Category Archives: Sensazioni
En Declin
“Trama” è il terzo lavoro del gruppo che ha attraversato varie fasi musicali giungendo all’ormai stabile sonorità e formazione.
Registrato nel 2003, il disco ha riscosso già ottime critiche su giornali specializzati e webzines.
Contiene le seguenti tracce:
1) Until Bleeding
2) When eDGE…
3) …TurnNs BLaDE
4) my Anger
5) stiLL Anger
6)Lost…
7)…in the TRAMA
Associandomi alle critiche positive riscosse già dal nuovo lavoro degli En Declin, aggiungo che a mio avviso, parafrasando il nome, il gruppo è tutt’altro che in declino.Anzi.
L’impatto non è subito forte, ma il loro suono appartiene a quella categoria di emozioni a scoppio ritardato:ti entra dentro piano piano e se trova terreno fertile..potrebbe anche correre il rischio di non uscirne più.

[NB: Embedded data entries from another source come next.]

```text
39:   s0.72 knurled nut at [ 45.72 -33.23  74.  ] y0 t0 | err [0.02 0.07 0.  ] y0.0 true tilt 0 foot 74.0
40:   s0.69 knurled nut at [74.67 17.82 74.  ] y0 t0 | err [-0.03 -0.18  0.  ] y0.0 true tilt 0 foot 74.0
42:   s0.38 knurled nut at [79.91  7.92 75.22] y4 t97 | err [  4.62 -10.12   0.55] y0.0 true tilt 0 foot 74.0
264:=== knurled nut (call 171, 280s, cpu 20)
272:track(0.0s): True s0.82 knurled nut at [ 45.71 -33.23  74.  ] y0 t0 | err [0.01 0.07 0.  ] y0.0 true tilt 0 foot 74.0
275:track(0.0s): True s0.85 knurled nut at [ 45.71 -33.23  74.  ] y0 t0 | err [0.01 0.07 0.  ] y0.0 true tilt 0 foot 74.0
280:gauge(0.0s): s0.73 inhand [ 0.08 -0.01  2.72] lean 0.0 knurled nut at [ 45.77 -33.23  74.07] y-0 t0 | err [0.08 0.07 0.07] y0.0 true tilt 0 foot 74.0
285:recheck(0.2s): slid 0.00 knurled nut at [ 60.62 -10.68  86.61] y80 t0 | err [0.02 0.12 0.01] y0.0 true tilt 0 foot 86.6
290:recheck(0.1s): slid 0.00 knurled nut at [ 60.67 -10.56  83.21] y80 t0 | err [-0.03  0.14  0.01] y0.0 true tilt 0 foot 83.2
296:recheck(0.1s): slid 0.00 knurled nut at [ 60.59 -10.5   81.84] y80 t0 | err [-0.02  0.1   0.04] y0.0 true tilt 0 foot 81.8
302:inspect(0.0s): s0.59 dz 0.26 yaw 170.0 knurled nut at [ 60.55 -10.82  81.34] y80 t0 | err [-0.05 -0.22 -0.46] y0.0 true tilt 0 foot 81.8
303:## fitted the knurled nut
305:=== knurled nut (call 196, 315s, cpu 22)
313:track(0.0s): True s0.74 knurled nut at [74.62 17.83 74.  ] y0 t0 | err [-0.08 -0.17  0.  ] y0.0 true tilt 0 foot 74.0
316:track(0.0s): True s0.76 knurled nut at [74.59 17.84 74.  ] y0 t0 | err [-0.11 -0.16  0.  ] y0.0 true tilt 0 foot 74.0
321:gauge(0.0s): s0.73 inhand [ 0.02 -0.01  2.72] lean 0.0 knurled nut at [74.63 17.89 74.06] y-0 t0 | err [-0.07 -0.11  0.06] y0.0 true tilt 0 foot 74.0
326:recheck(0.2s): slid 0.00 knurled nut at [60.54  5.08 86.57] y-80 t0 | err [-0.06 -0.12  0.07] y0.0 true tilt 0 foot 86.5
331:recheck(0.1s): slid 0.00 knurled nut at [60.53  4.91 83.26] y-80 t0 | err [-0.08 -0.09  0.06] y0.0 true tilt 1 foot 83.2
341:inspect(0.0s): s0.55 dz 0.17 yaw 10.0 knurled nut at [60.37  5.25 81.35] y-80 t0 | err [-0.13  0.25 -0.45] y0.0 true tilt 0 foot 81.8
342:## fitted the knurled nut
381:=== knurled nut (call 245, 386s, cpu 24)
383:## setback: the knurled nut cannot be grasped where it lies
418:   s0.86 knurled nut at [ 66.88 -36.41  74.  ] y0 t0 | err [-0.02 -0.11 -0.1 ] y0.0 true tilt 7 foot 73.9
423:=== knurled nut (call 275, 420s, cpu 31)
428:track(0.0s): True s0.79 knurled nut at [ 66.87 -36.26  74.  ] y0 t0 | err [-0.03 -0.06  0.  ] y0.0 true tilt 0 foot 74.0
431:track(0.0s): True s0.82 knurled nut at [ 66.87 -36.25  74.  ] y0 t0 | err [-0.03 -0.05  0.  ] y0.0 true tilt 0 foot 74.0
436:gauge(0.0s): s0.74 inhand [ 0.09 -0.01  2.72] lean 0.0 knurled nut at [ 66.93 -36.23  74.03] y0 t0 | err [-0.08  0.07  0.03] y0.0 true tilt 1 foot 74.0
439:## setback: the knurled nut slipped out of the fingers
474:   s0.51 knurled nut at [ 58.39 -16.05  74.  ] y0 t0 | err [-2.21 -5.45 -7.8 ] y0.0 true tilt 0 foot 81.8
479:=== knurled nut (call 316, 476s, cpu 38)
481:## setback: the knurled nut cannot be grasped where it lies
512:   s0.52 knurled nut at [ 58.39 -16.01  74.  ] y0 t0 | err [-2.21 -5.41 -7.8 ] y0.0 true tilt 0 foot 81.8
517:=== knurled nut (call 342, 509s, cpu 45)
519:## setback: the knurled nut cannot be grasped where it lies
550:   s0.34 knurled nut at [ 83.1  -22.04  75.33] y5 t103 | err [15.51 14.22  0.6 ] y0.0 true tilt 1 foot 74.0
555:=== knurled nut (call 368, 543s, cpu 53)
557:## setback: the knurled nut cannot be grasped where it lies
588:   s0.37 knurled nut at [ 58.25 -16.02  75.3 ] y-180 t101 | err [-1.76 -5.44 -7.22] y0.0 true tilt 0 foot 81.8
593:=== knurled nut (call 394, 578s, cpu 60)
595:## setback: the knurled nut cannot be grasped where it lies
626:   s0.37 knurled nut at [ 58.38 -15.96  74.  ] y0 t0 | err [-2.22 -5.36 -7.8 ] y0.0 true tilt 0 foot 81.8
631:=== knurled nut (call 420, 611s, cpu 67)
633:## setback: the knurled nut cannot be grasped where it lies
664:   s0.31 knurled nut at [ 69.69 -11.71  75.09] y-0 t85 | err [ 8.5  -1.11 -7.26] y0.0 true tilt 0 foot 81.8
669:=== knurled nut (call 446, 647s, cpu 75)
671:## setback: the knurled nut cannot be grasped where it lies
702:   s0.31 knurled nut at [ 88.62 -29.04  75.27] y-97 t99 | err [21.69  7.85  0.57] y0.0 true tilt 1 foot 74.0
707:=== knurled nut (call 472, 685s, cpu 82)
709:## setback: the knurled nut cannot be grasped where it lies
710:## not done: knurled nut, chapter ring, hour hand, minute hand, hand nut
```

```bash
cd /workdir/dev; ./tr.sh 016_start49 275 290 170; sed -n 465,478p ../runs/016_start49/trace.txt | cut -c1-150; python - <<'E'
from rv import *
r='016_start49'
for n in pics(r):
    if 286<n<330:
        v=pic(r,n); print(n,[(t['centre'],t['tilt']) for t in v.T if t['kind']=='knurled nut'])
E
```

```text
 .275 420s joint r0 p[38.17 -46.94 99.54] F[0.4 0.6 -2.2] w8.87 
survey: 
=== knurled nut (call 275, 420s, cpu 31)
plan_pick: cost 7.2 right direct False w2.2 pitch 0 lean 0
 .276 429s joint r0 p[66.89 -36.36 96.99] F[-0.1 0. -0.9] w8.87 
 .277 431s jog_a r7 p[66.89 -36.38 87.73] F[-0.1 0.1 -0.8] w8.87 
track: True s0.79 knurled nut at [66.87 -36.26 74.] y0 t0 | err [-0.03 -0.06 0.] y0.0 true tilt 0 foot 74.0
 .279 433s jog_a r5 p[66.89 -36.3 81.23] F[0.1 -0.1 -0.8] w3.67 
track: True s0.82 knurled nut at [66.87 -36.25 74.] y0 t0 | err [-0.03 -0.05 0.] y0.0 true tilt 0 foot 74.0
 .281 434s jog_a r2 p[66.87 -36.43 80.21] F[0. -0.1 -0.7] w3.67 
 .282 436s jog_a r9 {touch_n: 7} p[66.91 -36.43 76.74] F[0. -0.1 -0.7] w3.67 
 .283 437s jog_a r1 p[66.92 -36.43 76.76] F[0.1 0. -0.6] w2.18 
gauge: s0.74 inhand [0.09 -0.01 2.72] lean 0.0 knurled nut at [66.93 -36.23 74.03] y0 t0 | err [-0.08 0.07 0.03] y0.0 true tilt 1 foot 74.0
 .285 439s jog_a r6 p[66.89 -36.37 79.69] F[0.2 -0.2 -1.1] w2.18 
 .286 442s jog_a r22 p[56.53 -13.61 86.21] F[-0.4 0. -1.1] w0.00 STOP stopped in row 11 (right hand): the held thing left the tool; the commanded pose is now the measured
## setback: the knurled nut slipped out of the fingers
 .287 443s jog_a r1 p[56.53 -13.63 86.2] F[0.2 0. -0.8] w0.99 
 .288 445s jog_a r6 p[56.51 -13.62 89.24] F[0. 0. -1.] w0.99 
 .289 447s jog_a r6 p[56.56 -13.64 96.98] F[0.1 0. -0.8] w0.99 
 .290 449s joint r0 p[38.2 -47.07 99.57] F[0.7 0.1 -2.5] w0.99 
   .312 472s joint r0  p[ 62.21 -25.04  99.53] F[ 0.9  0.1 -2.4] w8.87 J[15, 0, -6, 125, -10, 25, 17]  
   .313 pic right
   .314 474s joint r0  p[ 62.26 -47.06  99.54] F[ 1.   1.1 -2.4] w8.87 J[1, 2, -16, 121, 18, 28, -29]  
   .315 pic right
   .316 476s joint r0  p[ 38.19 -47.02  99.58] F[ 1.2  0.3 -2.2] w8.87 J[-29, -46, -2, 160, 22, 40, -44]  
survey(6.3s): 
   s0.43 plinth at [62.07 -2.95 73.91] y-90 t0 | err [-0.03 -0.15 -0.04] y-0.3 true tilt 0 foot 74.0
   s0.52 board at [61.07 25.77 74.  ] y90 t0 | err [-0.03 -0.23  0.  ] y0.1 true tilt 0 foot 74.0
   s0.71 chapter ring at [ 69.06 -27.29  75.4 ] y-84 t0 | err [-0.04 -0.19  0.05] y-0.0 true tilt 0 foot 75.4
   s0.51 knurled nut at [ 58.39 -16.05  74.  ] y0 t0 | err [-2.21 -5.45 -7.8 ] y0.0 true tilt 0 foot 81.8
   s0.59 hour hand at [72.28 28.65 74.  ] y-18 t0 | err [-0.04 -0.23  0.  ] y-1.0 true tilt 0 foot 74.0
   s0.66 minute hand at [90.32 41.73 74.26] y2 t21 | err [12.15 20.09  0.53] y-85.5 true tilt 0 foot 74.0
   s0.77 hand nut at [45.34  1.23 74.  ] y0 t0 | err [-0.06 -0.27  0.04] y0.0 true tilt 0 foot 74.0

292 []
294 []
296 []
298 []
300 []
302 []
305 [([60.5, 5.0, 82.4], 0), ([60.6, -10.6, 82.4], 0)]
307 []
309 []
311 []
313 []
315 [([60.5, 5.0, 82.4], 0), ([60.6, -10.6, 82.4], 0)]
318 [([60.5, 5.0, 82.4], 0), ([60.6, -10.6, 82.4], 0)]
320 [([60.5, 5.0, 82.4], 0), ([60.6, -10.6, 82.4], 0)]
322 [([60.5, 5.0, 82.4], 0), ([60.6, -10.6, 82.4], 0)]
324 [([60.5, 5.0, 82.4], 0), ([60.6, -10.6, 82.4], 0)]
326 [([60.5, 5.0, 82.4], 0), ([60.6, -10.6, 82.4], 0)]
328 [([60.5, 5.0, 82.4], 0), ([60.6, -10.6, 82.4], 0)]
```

A sentirli oggi non si direbbe che i 5 ragazzi provengono da un passato “metallico”, completamente distante dalla dolcezza e tranquillità che li caratterizzano attualmente.
Il lavoro è ben svolto e la qualità di registrazione sfiora la perfezione.
Si sentono prepotenti le influenze di gruppi quali Tool e Soundgarden che i ragazzi stessi affermano di avere preso un pò come punto di riferimento e di partenza, ma questo non può che farci piacere dato che la resa è ottimale.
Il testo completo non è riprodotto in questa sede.